A ideia é administrar um país como uma empresa privada, com a burocracia, a ineficiência e a falta de controle das finanças públicas substituídas pela busca de resultado, a gestão eficiente e o controle rigoroso das despesas.
O Conselho de Gestão e Competitividade será a versão brasileira dos organismos governamentais que controlam a eficácia dos órgãos do governo na Nova Zelândia e na Austrália, ao contrário de outros países, onde o controle é feito por empresa privada de consultoria.
Na Nova Zelândia, a Audit New Zealand é a instituição governamental que fiscaliza e promove a eficiência dos órgãos estatais do país.
O auditor-geral tem a função de validar os resultados alcançados pelas entidades públicas, e compará-los com os compromissos assumidos no início do ano.

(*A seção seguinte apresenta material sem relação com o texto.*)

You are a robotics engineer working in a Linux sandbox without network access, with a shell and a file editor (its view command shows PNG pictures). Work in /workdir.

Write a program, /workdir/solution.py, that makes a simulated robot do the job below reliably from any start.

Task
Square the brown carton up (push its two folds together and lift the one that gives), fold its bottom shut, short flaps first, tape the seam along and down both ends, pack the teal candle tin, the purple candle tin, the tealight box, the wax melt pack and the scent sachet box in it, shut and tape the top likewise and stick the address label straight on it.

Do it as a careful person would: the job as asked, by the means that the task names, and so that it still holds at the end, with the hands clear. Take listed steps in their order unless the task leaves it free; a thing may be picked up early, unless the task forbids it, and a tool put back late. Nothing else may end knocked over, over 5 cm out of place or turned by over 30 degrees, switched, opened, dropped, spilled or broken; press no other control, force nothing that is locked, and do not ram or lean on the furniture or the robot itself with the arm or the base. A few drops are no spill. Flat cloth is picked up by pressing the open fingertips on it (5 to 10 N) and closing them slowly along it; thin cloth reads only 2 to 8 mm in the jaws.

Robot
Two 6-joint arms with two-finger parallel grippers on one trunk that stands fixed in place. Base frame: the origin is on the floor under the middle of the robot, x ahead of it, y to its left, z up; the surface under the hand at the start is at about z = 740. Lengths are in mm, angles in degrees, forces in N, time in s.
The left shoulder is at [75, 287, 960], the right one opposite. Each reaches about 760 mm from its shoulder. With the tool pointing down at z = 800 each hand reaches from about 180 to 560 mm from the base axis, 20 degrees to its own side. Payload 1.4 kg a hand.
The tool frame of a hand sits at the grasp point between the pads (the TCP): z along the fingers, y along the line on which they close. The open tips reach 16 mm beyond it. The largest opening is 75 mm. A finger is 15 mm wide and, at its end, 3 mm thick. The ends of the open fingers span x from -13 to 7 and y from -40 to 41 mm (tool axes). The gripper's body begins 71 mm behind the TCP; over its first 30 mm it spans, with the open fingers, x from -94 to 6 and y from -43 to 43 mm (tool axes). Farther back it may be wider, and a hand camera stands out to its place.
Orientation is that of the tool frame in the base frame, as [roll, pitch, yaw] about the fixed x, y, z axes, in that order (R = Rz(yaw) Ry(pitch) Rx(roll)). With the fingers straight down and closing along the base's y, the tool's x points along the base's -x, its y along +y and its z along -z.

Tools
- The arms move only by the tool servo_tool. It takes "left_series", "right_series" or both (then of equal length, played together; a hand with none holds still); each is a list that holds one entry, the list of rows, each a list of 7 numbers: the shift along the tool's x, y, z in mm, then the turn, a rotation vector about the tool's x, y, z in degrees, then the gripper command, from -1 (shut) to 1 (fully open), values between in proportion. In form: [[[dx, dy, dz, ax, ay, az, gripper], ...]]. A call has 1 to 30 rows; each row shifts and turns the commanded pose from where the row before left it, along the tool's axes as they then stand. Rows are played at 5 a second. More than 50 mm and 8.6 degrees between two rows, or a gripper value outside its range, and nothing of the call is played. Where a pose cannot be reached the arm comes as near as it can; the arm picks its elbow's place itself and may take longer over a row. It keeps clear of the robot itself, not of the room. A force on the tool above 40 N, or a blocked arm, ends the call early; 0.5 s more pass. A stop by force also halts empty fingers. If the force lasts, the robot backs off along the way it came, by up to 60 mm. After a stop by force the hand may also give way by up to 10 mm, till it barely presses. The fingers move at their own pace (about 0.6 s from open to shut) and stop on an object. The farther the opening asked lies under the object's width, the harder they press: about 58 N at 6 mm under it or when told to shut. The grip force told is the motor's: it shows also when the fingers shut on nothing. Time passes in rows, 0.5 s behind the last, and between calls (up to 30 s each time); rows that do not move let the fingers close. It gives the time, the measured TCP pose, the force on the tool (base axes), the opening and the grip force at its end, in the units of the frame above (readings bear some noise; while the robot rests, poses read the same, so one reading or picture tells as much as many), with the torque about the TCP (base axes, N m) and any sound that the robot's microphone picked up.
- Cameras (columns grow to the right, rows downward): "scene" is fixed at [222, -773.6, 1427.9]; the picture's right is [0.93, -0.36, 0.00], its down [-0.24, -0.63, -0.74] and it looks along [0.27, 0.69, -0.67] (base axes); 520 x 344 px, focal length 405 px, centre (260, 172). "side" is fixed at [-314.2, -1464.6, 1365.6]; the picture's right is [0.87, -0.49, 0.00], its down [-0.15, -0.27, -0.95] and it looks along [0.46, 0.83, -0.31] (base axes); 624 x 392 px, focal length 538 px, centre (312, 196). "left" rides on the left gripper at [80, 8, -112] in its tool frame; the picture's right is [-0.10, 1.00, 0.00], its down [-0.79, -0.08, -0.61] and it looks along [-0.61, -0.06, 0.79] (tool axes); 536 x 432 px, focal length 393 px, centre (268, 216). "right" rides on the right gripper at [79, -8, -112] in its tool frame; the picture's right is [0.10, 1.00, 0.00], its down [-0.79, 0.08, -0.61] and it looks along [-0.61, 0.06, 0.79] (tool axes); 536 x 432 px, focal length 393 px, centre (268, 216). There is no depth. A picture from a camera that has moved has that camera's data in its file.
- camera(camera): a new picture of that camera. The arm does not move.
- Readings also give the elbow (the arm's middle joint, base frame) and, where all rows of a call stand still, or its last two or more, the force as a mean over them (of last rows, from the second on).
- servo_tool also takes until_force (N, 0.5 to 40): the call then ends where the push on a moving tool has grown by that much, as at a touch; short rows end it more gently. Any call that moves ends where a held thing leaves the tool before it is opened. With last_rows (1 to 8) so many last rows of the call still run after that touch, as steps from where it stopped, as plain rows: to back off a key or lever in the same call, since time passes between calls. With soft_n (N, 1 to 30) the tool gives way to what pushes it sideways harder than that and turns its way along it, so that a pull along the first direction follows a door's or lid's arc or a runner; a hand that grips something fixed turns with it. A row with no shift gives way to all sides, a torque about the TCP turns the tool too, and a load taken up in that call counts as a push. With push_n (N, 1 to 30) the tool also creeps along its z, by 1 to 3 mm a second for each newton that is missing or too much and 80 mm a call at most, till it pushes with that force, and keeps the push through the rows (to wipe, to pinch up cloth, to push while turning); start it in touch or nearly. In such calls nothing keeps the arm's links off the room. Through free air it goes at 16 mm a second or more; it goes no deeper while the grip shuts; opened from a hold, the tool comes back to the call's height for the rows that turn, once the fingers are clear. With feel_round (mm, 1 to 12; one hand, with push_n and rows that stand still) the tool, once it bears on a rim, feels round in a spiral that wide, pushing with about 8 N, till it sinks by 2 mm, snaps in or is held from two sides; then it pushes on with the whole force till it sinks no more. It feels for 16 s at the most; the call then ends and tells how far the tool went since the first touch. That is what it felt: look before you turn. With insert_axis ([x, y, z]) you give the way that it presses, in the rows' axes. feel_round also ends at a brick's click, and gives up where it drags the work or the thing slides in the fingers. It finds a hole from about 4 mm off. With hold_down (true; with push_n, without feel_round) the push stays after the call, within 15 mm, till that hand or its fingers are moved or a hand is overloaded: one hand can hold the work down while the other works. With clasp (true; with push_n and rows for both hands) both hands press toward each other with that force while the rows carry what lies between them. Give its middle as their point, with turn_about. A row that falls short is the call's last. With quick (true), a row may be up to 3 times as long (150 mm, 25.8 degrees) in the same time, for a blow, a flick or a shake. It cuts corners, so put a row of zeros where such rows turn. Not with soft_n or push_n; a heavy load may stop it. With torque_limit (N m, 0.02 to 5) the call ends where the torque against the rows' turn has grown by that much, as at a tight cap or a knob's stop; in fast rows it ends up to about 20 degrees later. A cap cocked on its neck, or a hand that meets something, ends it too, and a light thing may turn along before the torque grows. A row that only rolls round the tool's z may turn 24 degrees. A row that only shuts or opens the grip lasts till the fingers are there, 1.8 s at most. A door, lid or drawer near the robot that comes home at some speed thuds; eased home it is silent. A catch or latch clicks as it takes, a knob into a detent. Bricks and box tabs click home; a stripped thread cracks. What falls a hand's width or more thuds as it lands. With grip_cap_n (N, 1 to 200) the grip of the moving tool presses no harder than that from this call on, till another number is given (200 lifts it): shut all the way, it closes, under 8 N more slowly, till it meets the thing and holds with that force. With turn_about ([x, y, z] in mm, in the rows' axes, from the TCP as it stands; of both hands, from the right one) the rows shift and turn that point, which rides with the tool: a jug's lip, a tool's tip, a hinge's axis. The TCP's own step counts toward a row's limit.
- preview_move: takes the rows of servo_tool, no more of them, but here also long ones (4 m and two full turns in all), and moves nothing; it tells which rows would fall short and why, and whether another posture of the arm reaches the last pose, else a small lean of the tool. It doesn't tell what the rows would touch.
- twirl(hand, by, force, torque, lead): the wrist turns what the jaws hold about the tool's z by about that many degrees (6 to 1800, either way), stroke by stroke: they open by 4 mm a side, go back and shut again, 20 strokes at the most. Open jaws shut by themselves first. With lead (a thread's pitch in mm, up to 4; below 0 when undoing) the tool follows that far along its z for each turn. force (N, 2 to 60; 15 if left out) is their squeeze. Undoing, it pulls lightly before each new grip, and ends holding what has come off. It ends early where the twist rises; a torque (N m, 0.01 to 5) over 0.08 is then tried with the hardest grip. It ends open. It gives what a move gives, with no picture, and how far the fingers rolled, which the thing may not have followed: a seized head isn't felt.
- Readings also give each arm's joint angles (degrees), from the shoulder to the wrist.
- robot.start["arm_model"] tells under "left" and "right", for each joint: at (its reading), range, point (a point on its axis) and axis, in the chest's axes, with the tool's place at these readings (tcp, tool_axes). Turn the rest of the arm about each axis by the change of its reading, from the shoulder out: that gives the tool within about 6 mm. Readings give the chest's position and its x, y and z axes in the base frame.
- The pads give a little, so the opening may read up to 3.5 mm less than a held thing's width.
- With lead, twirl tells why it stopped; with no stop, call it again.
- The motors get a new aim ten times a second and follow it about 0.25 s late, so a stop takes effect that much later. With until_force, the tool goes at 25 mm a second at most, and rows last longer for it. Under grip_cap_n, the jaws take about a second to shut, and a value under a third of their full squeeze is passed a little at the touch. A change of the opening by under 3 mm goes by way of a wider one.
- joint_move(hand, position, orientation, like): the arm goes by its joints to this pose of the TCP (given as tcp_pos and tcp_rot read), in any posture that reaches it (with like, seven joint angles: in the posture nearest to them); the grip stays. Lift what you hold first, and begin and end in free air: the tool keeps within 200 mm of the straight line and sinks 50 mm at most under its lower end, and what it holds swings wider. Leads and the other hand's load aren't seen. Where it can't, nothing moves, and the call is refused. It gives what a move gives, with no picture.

As metas para o exercício definem os recursos no Orçamento. Na Austrália, o Australian Audit Office é responsável
pela eficiência do setor público.
Lá, por exemplo, a saúde pública tem cerca de 56 indicadores, incluindo tempo de espera do atendimento e o índice de retorno por complicações causadas pelo primeiro atendimento.
A rede Sarah, a mais importante rede de hospitais especializados em aparelho locomotor e pesquisas neurológicas do país, e uma das melhores do mundo, é um exemplo bem-sucedido que temos no país de contrato de gestão com o governo federal, através do Ministério da Saúde.
A nossa Lei de Responsabilidade Fiscal, nos seus princípios maiores, foi inspirada na Nova Zelândia. Como, no caso atual, o primeiro escalão já foi montado dentro de velhas premissas — que privilegiam o lado político e a composição da base aliada —, somente com o aprofundamento do processo de choque de gestão será possível avançar.
O acompanhamento das ações do Conselho de Gestão e Competitividade informará se a mudança de estilo de gestão está mesmo acontecendo, ou se apenas foi mais uma boa ideia que se perdeu na burocracia e no fisiologismo da máquina pública brasileira.